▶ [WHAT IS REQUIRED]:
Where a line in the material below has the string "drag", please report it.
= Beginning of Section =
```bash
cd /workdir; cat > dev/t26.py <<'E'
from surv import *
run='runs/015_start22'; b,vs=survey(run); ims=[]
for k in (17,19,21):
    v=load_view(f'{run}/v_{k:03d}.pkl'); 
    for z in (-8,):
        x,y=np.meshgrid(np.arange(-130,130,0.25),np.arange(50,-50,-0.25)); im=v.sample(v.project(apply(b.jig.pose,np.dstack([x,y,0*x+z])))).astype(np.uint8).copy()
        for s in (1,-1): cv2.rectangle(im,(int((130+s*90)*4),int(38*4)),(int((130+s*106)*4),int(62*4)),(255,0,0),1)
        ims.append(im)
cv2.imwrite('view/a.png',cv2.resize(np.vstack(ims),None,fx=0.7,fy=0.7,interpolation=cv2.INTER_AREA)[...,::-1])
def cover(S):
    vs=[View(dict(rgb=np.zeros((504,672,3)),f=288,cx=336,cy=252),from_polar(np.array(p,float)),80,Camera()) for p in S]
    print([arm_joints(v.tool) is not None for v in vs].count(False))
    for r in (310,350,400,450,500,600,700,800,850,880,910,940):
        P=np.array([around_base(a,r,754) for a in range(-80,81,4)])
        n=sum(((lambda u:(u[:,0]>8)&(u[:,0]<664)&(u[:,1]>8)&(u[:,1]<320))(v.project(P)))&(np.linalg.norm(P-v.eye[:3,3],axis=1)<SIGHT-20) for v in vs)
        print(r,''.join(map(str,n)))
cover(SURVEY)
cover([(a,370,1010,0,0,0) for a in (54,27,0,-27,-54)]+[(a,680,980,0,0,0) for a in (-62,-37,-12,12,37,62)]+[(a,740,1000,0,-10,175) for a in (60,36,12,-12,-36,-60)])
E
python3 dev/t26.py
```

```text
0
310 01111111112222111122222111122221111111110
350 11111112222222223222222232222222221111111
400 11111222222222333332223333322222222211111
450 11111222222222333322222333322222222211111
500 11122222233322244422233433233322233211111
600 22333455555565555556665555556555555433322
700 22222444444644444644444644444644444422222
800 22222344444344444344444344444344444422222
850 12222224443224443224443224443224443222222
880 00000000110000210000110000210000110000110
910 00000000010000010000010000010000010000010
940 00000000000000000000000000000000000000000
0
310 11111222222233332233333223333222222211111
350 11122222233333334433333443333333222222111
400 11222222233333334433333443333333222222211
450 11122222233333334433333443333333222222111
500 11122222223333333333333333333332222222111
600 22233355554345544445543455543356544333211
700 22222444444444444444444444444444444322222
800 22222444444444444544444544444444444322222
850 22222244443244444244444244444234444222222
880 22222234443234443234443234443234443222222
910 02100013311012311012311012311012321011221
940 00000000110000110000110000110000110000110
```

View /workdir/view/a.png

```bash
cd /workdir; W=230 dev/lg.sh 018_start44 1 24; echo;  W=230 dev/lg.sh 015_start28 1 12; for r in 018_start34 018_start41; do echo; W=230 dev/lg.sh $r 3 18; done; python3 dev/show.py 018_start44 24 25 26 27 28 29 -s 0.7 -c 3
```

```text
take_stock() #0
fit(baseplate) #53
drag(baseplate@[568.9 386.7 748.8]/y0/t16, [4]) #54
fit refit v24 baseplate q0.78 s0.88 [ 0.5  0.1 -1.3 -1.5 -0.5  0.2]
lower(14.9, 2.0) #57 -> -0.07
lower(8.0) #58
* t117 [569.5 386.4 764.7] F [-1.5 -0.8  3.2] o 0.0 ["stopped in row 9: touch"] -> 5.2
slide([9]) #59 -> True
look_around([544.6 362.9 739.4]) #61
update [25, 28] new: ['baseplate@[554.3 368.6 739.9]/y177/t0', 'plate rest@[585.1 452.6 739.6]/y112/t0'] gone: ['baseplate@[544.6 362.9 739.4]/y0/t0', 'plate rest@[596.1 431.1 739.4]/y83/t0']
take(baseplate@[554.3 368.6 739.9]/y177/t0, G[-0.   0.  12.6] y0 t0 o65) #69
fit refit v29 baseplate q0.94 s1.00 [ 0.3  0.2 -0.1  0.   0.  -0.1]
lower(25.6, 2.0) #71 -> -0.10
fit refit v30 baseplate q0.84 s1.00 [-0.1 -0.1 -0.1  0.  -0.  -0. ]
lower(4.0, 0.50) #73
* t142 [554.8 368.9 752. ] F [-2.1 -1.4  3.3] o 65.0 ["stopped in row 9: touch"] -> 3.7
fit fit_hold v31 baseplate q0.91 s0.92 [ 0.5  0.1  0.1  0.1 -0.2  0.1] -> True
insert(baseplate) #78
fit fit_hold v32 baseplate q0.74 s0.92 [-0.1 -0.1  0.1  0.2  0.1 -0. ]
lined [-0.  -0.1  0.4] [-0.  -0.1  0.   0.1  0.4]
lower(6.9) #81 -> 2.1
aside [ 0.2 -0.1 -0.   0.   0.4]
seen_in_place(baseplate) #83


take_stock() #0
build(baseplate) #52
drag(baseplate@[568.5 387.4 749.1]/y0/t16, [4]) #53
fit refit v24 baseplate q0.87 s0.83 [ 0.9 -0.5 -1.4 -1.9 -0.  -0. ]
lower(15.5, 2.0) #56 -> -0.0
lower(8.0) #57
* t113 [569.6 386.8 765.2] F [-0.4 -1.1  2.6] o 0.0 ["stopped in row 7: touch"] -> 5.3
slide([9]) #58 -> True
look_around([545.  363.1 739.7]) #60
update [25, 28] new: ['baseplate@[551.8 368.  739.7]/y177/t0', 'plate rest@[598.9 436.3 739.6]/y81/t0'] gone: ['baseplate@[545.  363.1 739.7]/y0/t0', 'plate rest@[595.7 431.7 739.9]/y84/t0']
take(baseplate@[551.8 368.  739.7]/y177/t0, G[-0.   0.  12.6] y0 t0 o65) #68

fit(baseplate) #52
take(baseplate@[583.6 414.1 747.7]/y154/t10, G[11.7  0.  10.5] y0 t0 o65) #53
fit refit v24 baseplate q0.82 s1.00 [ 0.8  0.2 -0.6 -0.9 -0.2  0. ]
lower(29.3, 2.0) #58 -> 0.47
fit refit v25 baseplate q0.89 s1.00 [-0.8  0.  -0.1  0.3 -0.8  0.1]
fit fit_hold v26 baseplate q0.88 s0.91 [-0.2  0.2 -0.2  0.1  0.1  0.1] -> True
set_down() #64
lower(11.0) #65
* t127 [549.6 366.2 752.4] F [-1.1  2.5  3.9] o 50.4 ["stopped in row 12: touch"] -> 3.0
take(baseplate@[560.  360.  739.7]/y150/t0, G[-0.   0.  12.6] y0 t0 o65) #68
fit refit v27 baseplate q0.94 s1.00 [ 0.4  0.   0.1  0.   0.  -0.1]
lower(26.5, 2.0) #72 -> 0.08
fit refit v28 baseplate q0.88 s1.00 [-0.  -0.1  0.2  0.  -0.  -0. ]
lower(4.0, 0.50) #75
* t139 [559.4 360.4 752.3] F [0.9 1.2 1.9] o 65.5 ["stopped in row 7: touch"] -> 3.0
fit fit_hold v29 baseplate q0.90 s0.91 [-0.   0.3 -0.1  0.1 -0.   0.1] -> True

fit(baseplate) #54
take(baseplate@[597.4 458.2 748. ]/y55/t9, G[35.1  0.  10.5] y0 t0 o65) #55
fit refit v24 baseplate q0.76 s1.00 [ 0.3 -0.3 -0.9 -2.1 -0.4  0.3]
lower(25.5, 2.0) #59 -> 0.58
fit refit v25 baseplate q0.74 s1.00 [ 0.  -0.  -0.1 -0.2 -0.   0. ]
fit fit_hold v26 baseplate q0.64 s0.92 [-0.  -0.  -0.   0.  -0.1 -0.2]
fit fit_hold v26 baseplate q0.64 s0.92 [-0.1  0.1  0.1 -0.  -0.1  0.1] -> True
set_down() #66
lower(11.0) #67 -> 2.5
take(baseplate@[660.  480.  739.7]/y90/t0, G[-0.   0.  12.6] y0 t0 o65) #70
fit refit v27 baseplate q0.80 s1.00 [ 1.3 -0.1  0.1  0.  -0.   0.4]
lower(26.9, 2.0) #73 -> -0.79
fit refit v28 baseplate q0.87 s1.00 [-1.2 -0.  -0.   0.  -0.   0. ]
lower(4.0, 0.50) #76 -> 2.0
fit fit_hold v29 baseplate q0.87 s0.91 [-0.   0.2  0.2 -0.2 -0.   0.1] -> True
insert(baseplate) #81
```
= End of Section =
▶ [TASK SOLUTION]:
drag(baseplate@[568.9 386.7 748.8]/y0/t16, [4]) #54
drag(baseplate@[568.5 387.4 749.1]/y0/t16, [4]) #53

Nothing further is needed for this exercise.